The trowel scraped on stone. I pulled back straight away. Probably it was only a rock beneath the turf, but that sound always made us drop the metal in favour of flesh, brushes, whatever would uncover without harming. I shifted back, about to say give us a leg up—but he was already there, bending to lift me.
“Ta. There’s something here—blocking the passage or ending it, maybe.” I could feel a flat surface, a stone, filling the whole space. And what made my heart pound, my spine prickle, was the knowledge shooting up through my fingertips that the stone was carved. A tiny hollow, a circle surrounding it. “Cup and ring,” I whispered, and felt Rayne’s shrug where his shoulder was pressed to my thigh. Never mind—I’d enjoy explaining to him later the mystic nature of these notations in rock the Neolithic inhabitants of Britain had left behind them, the tantalising hints they gave of maps, constellations, symbols for the cycles of the moon. They had been one of Jason’s most beloved mysteries. He’d been running every pattern and arrangement found to date into a custom-designed computer program up until a couple of months before he died.
That was it. Cup-and-ring marks, and under them, around them, short lines in coherent order. Rayne passed the torch up to me without needing to be asked. One quick survey with the beam confirmed what touch was telling me. Not just enigmatic symbols—text, all around the edge of the stone. I thought for a second it was Runic, then recognised the neat dashes and diagonals of Ogham script. The oldest alphabet in the world, designed to be chiselled into rock, used from earliest Bronze Age forward to inscribe boundary markers, monoliths on the graves of chieftains.
“Text,” I said. “Text with symbols. Connected to them, translating them maybe.”

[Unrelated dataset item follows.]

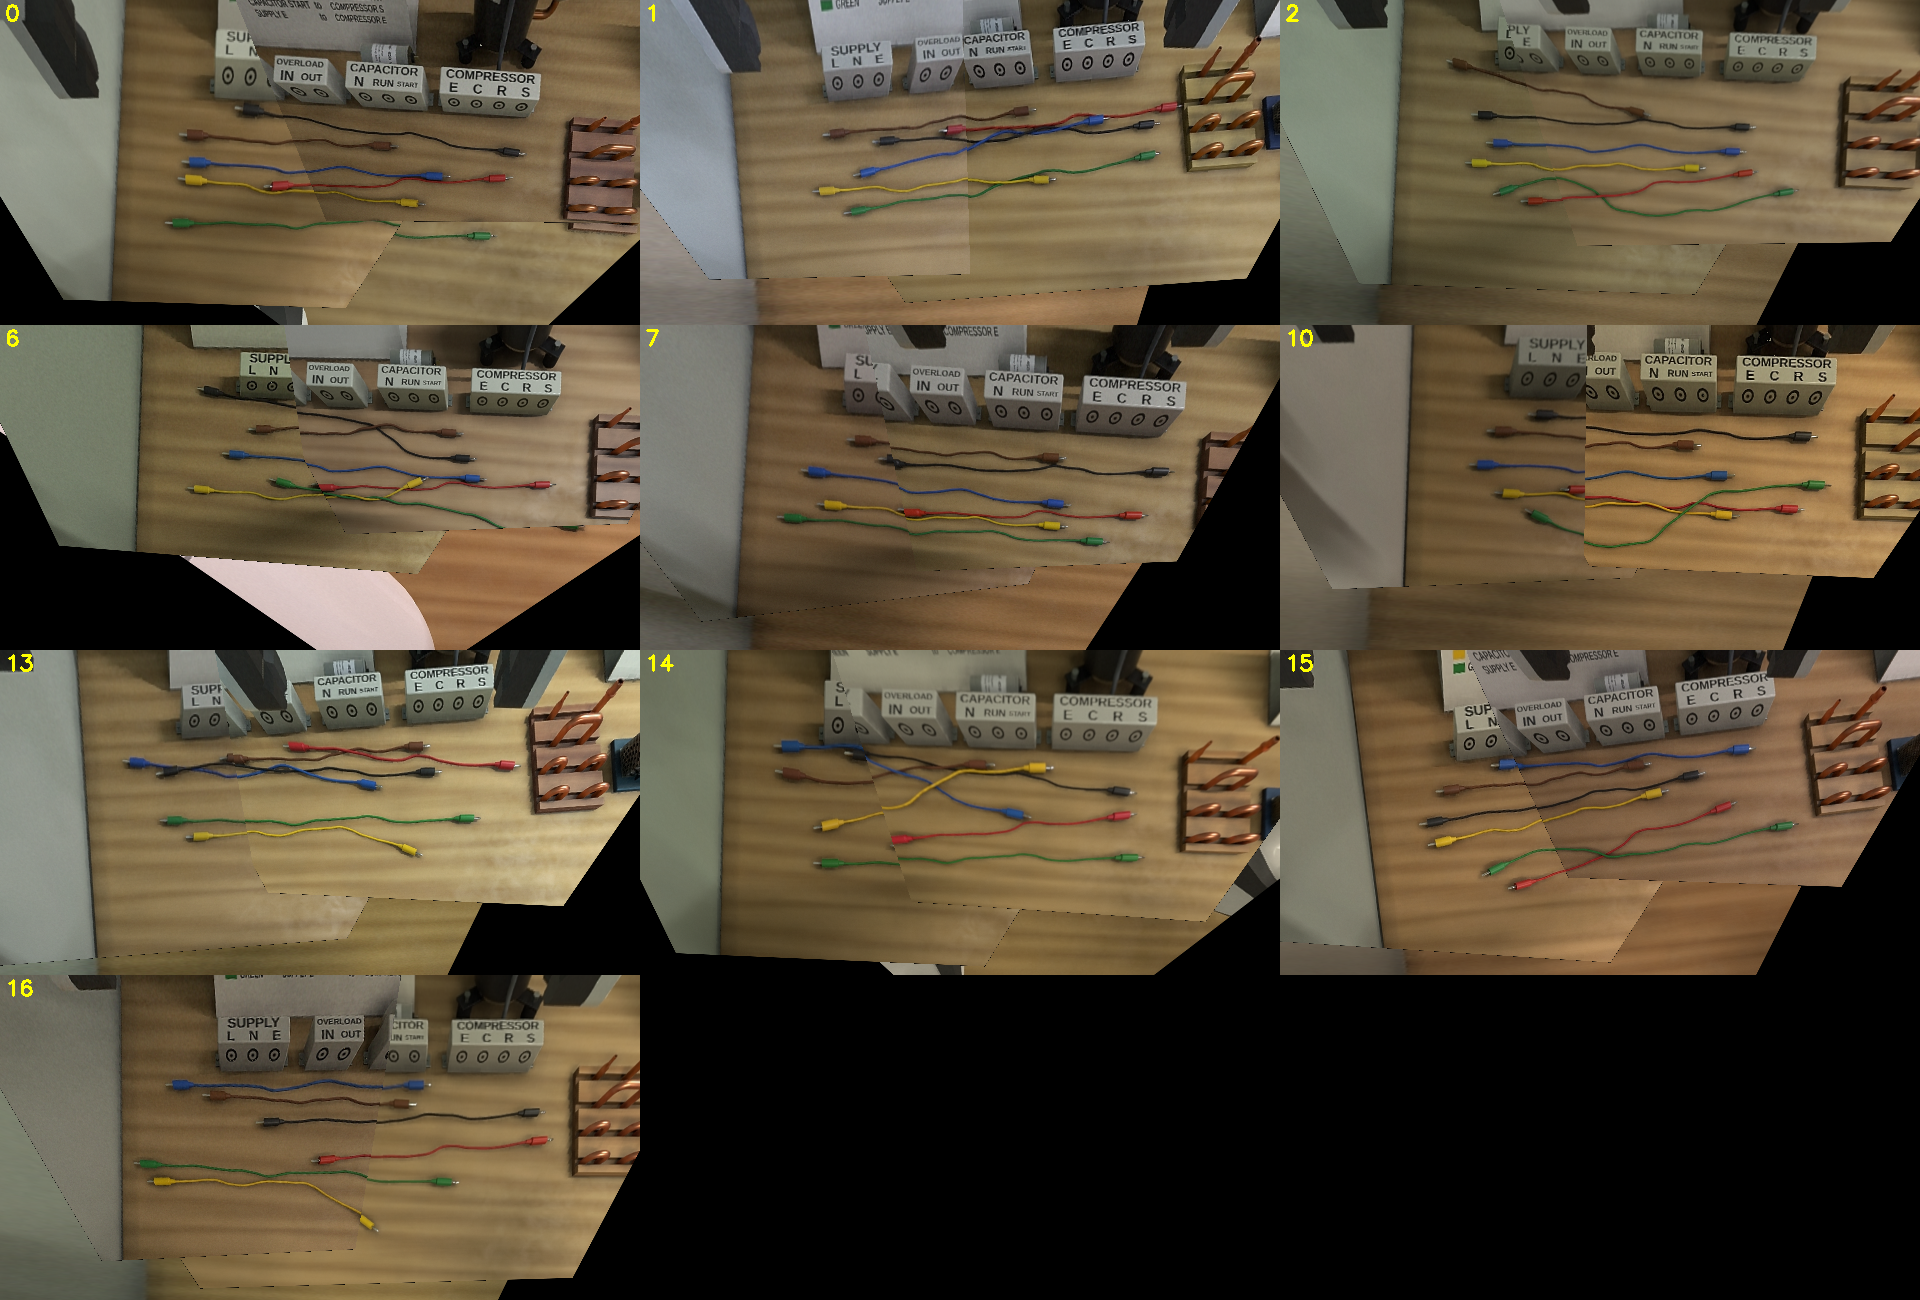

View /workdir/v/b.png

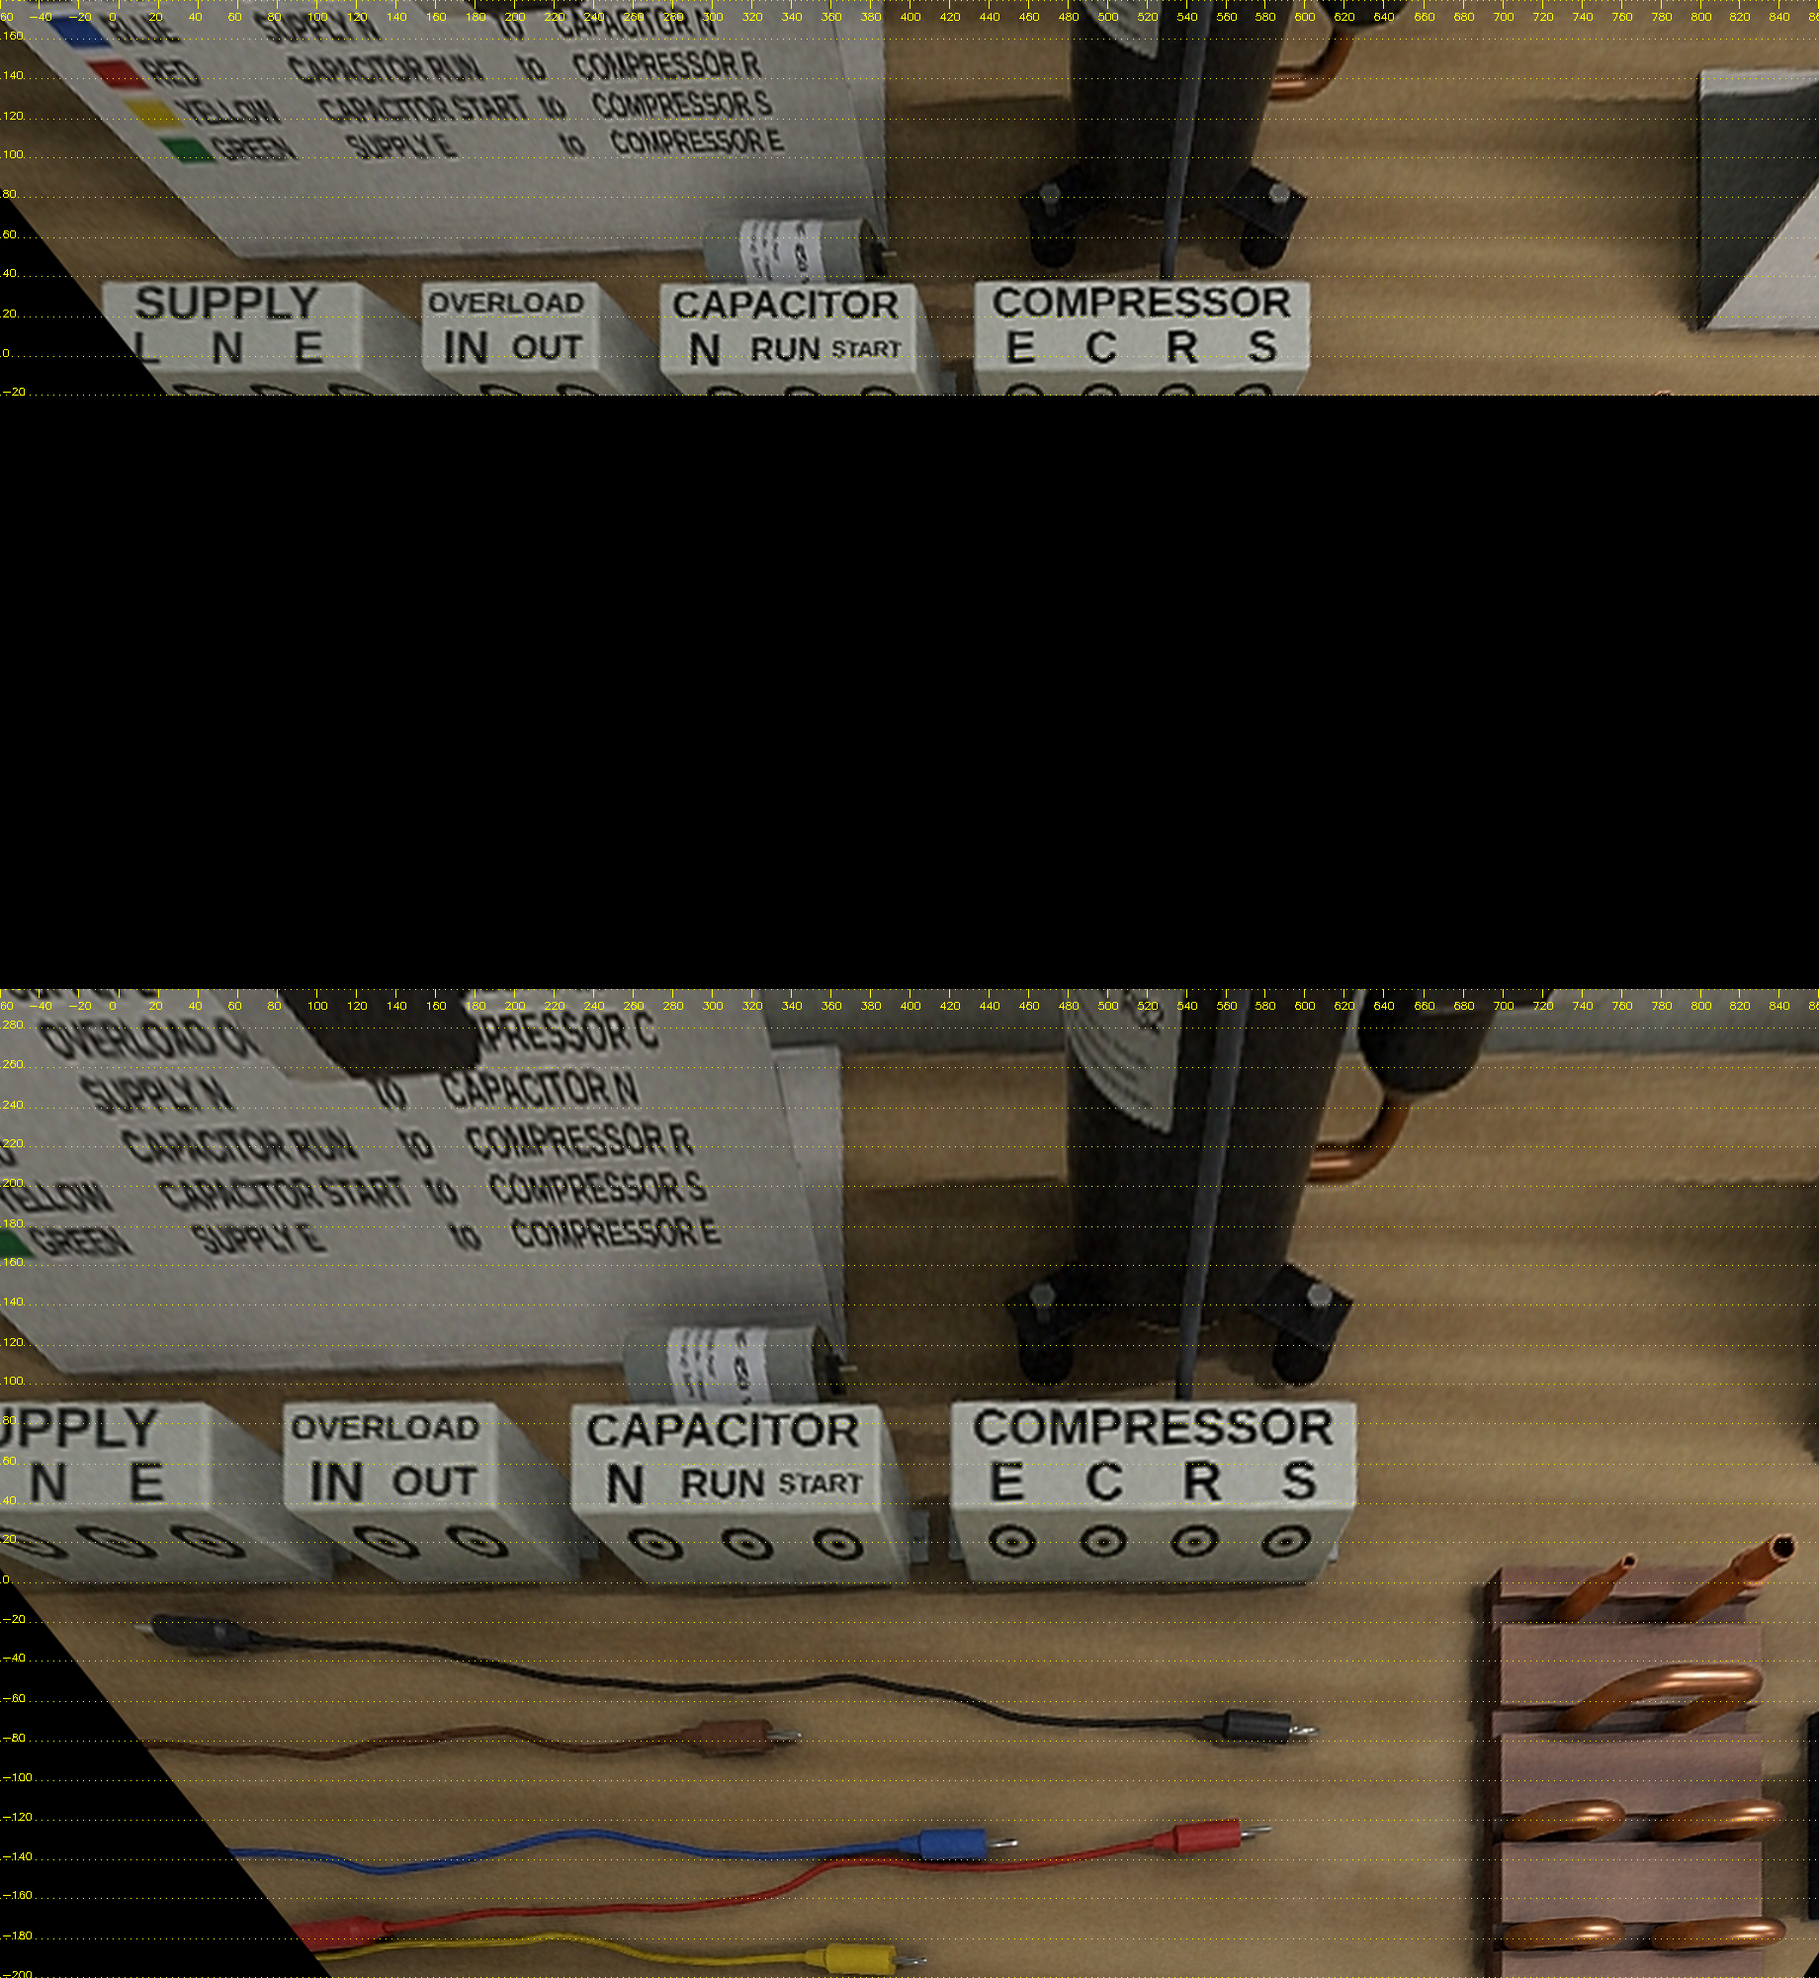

“What, like a Rosetta stone, or…”
“Exactly. Exactly. Christ—this is what Jason was looking for. I don’t know why he got so distraught about it, or what the hell connection there is with Hartcliffe Dean or bloody biochemistry, and I don’t care.” I could hardly breathe. This would qualify as a key, all right. There was nothing extant in the whole world that linked Stone Age consciousness to the staggeringly different world view that prevailed after the invention of script. “Quick, help me get this out. I’ve got to see it.”
“Okay. I’ll have to let you down. You all right? Can you reach?”
“Yeah, with the edge of the trowel. Just…”
The top edge of the stone came free. It almost fell into my hands, and I stretched out my palms for it, pulling muscles in my shoulders and back. I’d have taken any kind of pain to make this catch. When I breathed in, I thought the air brought me a trace of Jason’s scent, as if he were here with me, urging me on, teaching and guiding me as he had always done. “He knew exactly what he was after. I don’t know why he didn’t talk to me about it. This is his key.”
“Daniel. Get back.”
I froze, the carved slab in my grasp. I had never heard Rayne sound like this before. I tried to work out what was different, and after a moment I realised that it was the note of fear. It sent a cold pang through me. I hadn’t thought him capable. Not through bomb blast, near capture by armed guards, overwhelming sexual surrender on a stripped-down bed… He was reaching past me into the hole, shining the torch into the space beyond the carved stone. “What is it?”
“Dan. You know how you never do what I tell you?”
“Yes.”
“Fucking do it this time. Take the stone and step back now.”